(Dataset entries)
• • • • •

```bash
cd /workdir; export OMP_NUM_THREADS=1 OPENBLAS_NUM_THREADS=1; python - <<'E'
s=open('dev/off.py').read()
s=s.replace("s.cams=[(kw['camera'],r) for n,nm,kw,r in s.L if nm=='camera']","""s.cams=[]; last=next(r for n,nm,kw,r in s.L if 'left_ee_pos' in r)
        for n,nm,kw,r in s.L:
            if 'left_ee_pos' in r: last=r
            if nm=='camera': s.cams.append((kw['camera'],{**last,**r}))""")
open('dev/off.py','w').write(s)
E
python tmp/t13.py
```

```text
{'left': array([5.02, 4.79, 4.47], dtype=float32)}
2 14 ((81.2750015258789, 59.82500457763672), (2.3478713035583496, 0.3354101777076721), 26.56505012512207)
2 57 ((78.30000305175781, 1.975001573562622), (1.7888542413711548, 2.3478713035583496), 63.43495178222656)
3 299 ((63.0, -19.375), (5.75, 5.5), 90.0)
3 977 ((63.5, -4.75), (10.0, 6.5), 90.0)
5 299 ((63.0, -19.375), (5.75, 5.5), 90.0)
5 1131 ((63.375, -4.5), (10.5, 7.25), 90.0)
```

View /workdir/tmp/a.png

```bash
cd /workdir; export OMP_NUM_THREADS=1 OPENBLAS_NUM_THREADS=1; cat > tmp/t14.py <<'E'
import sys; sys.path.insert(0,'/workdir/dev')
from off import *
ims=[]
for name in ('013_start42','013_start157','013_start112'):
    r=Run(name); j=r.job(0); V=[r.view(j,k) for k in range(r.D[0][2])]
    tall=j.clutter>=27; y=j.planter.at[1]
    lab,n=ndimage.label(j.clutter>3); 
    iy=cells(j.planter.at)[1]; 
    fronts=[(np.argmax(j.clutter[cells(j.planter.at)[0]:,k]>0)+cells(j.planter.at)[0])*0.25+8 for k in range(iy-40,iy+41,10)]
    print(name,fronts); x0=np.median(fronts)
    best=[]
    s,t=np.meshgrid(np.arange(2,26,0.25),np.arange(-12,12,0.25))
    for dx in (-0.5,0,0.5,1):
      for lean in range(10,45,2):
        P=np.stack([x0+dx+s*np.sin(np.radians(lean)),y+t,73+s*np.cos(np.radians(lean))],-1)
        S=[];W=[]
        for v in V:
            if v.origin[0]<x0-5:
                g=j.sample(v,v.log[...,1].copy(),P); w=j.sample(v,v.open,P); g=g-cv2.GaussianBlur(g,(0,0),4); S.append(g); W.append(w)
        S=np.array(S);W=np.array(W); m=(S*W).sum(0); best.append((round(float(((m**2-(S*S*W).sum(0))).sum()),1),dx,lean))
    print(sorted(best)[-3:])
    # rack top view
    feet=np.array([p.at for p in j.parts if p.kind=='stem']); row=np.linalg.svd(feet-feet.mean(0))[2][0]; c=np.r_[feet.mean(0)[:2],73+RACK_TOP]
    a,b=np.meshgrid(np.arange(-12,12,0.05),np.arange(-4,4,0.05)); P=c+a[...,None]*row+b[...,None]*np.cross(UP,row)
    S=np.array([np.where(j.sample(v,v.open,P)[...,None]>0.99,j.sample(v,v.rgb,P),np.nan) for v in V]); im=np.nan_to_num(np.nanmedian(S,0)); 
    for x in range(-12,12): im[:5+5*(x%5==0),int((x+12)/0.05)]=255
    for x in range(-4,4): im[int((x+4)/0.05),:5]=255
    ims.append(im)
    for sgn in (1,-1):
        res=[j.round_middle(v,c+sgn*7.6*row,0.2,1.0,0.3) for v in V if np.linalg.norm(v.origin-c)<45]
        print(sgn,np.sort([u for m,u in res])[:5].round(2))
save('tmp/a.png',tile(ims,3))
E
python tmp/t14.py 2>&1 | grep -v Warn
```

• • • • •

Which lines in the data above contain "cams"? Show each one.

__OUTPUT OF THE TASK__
s=s.replace("s.cams=[(kw['camera'],r) for n,nm,kw,r in s.L if nm=='camera']","""s.cams=[]; last=next(r for n,nm,kw,r in s.L if 'left_ee_pos' in r)
            if nm=='camera': s.cams.append((kw['camera'],{**last,**r}))""")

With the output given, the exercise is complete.